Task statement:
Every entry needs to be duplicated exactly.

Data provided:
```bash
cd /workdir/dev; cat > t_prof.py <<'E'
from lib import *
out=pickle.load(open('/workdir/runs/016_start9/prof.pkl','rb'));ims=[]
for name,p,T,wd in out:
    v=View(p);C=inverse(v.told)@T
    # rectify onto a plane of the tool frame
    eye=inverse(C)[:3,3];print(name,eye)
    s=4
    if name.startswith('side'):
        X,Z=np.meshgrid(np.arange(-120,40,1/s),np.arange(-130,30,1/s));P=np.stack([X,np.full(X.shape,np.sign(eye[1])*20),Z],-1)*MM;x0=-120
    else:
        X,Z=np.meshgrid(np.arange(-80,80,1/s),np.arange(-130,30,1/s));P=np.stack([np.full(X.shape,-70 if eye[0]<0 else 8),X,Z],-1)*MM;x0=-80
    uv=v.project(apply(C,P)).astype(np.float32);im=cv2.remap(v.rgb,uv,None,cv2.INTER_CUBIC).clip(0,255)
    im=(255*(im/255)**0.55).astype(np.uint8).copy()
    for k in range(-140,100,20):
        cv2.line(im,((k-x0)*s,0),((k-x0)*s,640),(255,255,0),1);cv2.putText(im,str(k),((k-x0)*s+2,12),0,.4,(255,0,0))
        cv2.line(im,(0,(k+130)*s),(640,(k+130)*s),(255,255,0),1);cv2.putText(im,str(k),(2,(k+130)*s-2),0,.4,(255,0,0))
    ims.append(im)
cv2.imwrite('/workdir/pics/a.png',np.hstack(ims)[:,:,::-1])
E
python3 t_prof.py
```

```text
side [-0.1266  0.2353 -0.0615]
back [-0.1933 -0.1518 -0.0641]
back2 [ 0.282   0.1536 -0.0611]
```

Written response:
```bash
cd /workdir/dev; cat > t_prof.py <<'E'
from lib import *
out=pickle.load(open('/workdir/runs/016_start9/prof.pkl','rb'));ims=[]
for name,p,T,wd in out:
    v=View(p);C=inverse(v.told)@T
    # rectify onto a plane of the tool frame
    eye=inverse(C)[:3,3];print(name,eye)
    s=4
    if name.startswith('side'):
        X,Z=np.meshgrid(np.arange(-120,40,1/s),np.arange(-130,30,1/s));P=np.stack([X,np.full(X.shape,np.sign(eye[1])*20),Z],-1)*MM;x0=-120
    else:
        X,Z=np.meshgrid(np.arange(-80,80,1/s),np.arange(-130,30,1/s));P=np.stack([np.full(X.shape,-70 if eye[0]<0 else 8),X,Z],-1)*MM;x0=-80
    uv=v.project(apply(C,P)).astype(np.float32);im=cv2.remap(v.rgb,uv,None,cv2.INTER_CUBIC).clip(0,255)
    im=(255*(im/255)**0.55).astype(np.uint8).copy()
    for k in range(-140,100,20):
        cv2.line(im,((k-x0)*s,0),((k-x0)*s,640),(255,255,0),1);cv2.putText(im,str(k),((k-x0)*s+2,12),0,.4,(255,0,0))
        cv2.line(im,(0,(k+130)*s),(640,(k+130)*s),(255,255,0),1);cv2.putText(im,str(k),(2,(k+130)*s-2),0,.4,(255,0,0))
    ims.append(im)
cv2.imwrite('/workdir/pics/a.png',np.hstack(ims)[:,:,::-1])
E
python3 t_prof.py
```

```text
side [-0.1266  0.2353 -0.0615]
back [-0.1933 -0.1518 -0.0641]
back2 [ 0.282   0.1536 -0.0611]
```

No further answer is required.